打從大老遠他就看到了花夏張牙舞爪的模樣,而那個可憐的警員卻是被她給吃得死死的。
看到了電腦進來,花夏更像是找到了靠山一般,不由分說地就將他給拉了過來。
「電兄弟,你來得正好,來評評理。」
「我說過了,我不姓電,我姓郁,我叫郁義強。」電腦再次糾正她。
「隨便啦!我說郁兄弟呀……」
「郁長官好!」突然冒出的巨喝嚇了花夏一跳,她拍著胸脯望向管區。
他想嚇死人呀?
然而看到管區一臉尊敬,她又忍不住回瞟電腦,「長官?」
「你怎麼認出我的?」就見電腦微微一笑,亂有氣質的沉聲問道。
「上一期的警光會刊有郁長官和掃黑組長官們的特別報導。」管區興奮極了,他簡直不敢相信,這個警界的大英雄之一居然就在他的面前,活生生地站在他面前耶!

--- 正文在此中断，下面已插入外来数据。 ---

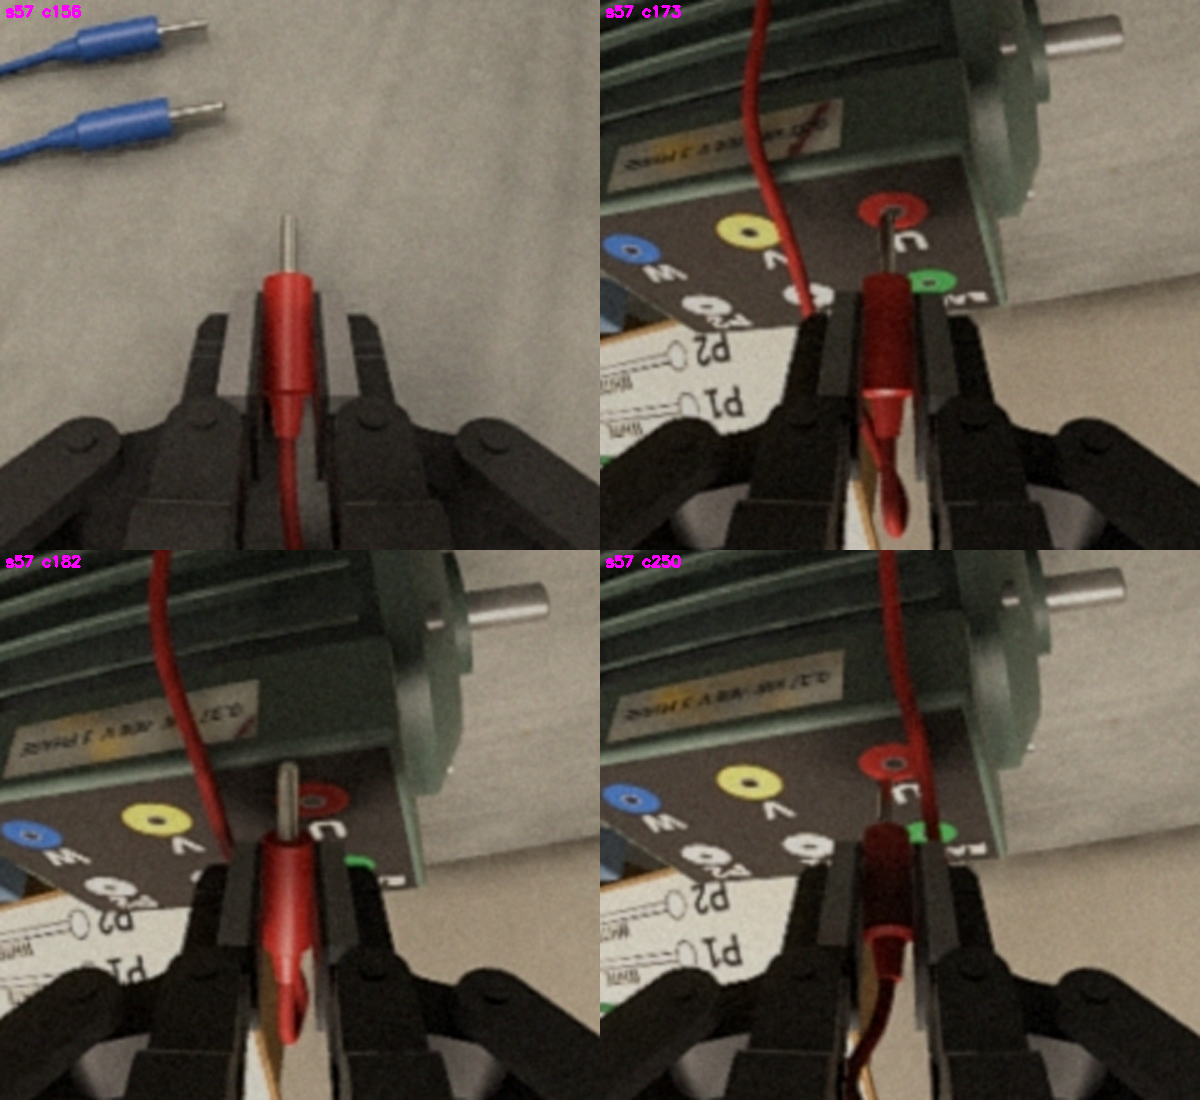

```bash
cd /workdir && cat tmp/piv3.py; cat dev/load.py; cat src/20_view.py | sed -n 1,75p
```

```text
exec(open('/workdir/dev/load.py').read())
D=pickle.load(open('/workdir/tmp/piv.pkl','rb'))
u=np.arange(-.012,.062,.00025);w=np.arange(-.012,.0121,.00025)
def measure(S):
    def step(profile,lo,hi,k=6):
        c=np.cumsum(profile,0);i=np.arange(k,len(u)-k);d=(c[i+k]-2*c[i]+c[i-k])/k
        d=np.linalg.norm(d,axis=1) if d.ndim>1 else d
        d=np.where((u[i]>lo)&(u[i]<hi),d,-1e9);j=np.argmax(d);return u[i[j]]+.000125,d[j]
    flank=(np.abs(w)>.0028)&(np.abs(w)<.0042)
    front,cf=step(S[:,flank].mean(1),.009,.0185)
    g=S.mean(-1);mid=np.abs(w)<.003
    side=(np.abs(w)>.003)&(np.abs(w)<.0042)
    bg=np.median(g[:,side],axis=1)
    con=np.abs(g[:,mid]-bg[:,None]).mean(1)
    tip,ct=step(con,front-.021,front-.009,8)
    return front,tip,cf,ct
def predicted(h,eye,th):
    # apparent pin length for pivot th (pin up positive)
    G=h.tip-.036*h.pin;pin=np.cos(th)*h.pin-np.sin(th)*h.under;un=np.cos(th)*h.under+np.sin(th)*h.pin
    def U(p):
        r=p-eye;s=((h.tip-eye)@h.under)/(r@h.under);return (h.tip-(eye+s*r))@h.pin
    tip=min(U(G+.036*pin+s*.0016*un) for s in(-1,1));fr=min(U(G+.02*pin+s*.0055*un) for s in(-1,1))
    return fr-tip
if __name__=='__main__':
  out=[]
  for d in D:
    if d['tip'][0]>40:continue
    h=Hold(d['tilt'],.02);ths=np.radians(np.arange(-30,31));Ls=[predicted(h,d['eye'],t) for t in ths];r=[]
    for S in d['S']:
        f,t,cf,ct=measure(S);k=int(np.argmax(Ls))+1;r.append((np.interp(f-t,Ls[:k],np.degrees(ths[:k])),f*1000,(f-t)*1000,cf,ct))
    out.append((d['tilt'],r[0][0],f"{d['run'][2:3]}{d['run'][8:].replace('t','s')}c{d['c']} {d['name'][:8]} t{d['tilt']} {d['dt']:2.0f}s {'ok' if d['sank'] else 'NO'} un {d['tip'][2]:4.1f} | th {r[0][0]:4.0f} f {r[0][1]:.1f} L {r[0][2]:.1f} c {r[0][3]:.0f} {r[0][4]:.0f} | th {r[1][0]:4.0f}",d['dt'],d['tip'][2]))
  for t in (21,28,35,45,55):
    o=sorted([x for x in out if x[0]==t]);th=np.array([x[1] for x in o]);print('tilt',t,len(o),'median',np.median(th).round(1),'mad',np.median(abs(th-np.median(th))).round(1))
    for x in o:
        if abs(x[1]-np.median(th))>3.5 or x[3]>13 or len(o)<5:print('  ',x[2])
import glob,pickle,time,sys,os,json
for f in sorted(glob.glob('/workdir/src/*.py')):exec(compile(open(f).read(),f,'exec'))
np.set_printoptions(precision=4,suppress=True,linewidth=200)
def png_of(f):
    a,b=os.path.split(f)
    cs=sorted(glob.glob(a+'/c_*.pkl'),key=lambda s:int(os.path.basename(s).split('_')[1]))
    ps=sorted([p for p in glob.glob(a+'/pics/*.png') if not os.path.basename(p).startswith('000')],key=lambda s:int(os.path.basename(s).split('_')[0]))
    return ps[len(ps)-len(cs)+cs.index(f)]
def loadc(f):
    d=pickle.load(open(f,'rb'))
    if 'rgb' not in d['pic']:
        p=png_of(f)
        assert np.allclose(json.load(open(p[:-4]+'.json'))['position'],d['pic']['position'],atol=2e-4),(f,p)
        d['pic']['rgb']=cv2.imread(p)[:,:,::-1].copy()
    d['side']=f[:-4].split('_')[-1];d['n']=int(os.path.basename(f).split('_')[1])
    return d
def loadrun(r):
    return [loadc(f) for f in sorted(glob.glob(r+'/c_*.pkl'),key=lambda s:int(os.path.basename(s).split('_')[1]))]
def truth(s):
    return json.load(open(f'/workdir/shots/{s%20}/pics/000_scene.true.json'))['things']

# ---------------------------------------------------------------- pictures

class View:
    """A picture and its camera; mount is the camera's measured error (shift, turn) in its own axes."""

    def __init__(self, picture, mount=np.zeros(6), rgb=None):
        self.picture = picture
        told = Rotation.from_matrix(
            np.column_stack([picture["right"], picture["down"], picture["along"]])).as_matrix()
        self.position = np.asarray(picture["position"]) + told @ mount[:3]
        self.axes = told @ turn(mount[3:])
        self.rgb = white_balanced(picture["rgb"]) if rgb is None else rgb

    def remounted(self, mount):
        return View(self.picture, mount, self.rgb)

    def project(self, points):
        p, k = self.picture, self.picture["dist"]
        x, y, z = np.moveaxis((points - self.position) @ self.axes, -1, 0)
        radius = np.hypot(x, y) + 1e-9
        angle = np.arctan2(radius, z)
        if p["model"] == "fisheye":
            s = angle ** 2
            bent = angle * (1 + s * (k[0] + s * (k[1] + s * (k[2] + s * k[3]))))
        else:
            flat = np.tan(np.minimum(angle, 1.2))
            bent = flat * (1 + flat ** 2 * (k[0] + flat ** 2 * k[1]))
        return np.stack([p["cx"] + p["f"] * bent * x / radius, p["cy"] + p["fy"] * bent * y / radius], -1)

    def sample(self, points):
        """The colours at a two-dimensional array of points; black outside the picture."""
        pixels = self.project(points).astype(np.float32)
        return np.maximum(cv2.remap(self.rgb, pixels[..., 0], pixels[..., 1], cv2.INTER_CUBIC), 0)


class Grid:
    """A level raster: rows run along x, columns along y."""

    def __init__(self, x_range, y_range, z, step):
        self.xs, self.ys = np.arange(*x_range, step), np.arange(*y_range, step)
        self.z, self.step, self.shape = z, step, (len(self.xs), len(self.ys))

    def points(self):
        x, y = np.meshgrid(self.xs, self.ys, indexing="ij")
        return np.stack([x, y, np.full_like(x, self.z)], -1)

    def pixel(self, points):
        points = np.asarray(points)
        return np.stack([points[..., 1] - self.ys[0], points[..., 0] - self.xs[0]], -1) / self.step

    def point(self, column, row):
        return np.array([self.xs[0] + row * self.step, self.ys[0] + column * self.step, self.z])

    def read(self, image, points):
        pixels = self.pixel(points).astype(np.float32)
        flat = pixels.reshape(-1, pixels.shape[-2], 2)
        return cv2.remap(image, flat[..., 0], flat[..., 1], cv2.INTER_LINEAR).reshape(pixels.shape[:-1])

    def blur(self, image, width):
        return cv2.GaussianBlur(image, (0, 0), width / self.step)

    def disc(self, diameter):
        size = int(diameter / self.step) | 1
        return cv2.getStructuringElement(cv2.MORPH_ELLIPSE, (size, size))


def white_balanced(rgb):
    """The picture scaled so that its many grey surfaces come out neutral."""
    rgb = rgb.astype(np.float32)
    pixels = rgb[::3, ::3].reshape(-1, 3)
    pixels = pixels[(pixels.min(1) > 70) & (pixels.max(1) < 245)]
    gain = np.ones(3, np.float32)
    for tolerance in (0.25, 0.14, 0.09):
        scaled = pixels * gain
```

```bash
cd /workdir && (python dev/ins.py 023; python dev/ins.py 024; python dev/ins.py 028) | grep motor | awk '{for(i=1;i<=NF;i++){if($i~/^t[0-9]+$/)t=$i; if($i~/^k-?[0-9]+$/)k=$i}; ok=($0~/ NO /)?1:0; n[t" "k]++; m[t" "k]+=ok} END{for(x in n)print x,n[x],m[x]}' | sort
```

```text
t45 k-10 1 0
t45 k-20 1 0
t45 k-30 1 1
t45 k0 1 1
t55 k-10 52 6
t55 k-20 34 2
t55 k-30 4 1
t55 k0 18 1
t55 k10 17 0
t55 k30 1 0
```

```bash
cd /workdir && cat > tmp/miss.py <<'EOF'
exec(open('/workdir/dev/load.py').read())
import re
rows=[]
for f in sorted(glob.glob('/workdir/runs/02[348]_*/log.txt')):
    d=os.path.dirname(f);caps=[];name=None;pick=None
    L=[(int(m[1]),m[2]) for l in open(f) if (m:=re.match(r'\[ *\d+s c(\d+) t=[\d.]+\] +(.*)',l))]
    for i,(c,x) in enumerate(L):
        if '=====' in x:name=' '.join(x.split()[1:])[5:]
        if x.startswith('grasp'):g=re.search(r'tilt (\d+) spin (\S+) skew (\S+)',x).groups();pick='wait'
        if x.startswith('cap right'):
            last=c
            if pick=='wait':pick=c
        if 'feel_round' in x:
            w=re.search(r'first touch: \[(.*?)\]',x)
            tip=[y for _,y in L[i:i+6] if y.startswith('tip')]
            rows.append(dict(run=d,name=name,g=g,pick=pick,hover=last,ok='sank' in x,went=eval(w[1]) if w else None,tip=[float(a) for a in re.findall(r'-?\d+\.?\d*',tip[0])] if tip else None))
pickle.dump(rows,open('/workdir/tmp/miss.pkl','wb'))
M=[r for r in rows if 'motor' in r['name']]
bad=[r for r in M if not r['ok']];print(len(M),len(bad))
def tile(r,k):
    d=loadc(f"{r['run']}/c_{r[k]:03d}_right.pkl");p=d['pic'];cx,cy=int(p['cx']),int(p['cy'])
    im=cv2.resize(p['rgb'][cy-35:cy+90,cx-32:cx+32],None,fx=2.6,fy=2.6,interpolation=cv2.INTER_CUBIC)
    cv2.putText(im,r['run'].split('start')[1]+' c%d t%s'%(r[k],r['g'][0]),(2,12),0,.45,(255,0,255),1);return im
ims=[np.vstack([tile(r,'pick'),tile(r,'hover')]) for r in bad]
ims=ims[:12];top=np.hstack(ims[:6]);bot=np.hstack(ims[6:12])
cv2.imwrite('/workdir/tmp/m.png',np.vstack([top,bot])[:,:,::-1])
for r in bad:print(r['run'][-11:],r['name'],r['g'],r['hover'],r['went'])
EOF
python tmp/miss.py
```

「原來如此。」電腦儒雅一笑,「對了,這兒究竟發生了什麼事?」
「這位沈小姐的店裡遭竊盜闖入,偷走了一些藝術品。」管區恭敬的報告。
「那麼有什麼問題嗎?」
「沒有,我已經照正常程序登記備案了。」
「嗯,辛苦你了,沒事你就先回去吧工」電腦趕緊打發他「逃離」花夏的「魔掌」。
「是的,長官。」
年輕管區的離開方式只能用「落荒而逃」這四個字來形容,可見得花夏還真是有夠、潑辣的。
「喂,我都還沒報完案呢。」花夏瞪著他。
「難道你把人家欺負得還不夠嗎?」
「我哪有欺負他?」真是天地良心,她大喊冤枉,「我不過是維護我身為小老百姓的既有權利罷了。」
「這麼嚴重?」
花夏給了他一個大白眼,「我不和你這個無知小民一般見識。」
「別這樣,我還打算幫你力挽盜匪的咧!」
「靠你?」她懷疑地看著他溫文爾雅的外表。
電腦還是第一次遭受裂頂樣質疑的眼光,他有些不悅地道:「喂,可不要小看我,好歹我也是個警界精英,千萬別小看我哦!」
「雖然你身子是很結實的,這樣的肌肉拿來扛櫃子做粗工是挺好用的,但是我左瞧右瞧,再怎麼看你都像是個坐辦公桌的。」她老實不客氣地給他「吐槽」,「警界精英?哦,你一定是坐辦公桌打電腦的內勤。」
「內勤?」他差點嗆出血來,「你怎麼可以把衝鋒陷陣的我說成是內勤?」
「你言下之意是瞧不起內勤人員囉?」
「你不要挑撥離間好嗎?」他還以白眼。
「我哪有挑撥離間?是你心裡有鬼。」她幸災樂禍地說。
瞅著她俏皮的臉蛋和神情,電腦是又好氣又好笑,「我大丈夫不與你小女子一般見識。」
「我才懶得跟你這個四肢發達的人一般見識咧!」
電腦在她面前可是全然沒有一點威儀或形象,打從險些撞上她之後,花夏就決定要吃定他了。
「別再耍嘴皮子了,你到底掉了哪些東西?貴不貴重?」電腦正色地問。
一想到這個,花夏又心疼了。「好幾樣從洛杉磯空運過來的藝術品,價值不菲。」
「那倒挺嚴重的。」他沉吟。
「當然嚴重,總值大概也有三萬多塊錢。」心痛啊!
電腦的表情有點古怪,「才三萬多塊錢就值得你這樣要死不活的?」
「三萬多塊不是錢呀?」她怒目相對,「你知道三萬多塊錢可以讓我買幾箱泡麵嗎?」
「哪有人用泡麵來衡量金錢的?」
「有,我。」
她一臉「你敢質疑就給我試試看」的表情,讓電腦到嘴的評論趕緊吞下肚。
「那麼你是什麼時候才發現東西被偷的呢?」
「三十分鐘前。」
「你的門鎖是遭到強硬手段破壞的嗎?」
「那有什麼關係?」
電腦微微一笑,「如果是強硬破壞的話,竊賊很有可能是毛頭小子初級犯,反之的話,就是經驗老道的慣犯了。」